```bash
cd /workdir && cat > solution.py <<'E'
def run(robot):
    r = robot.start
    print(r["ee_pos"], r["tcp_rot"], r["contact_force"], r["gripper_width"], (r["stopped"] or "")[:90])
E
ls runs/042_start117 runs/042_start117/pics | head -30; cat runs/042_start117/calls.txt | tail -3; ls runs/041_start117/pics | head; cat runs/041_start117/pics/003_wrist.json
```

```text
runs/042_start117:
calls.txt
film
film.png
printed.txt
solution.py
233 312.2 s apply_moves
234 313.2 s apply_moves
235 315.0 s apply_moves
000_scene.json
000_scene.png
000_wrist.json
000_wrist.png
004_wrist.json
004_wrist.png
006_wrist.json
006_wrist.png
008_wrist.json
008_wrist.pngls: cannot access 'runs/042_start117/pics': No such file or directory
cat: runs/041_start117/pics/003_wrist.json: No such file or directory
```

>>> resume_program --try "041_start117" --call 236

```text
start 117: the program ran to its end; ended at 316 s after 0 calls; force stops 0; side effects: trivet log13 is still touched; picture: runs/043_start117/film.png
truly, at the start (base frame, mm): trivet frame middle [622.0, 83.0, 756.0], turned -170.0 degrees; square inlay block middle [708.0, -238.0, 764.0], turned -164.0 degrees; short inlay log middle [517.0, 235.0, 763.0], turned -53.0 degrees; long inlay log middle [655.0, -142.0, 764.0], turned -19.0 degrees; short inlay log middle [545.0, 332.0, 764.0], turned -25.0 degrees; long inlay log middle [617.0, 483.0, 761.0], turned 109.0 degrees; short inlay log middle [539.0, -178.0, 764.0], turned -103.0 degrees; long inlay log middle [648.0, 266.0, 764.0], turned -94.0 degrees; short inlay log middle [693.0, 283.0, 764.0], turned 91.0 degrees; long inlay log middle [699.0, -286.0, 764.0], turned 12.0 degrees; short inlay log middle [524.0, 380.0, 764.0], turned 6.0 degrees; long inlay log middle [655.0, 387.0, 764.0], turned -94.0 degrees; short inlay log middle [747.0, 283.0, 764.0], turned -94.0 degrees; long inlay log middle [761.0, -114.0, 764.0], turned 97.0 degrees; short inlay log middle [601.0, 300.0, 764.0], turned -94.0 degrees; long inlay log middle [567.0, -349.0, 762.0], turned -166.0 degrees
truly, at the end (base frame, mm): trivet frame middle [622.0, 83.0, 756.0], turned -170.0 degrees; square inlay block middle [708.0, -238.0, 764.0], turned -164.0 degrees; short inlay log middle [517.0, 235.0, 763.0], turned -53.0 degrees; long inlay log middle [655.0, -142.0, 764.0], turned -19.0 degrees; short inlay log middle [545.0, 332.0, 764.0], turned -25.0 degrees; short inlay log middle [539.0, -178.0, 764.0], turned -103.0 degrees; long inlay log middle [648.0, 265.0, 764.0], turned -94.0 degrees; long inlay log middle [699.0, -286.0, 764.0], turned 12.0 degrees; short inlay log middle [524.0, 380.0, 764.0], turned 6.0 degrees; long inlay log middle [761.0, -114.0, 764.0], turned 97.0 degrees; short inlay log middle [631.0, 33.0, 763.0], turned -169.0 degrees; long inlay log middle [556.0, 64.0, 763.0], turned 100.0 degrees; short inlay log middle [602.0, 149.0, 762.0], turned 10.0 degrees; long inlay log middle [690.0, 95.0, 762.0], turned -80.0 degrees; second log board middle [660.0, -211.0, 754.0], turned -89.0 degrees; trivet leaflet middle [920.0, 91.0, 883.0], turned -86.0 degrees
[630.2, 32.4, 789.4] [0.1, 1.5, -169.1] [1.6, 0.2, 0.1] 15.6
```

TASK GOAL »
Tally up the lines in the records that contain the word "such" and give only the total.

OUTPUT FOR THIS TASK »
2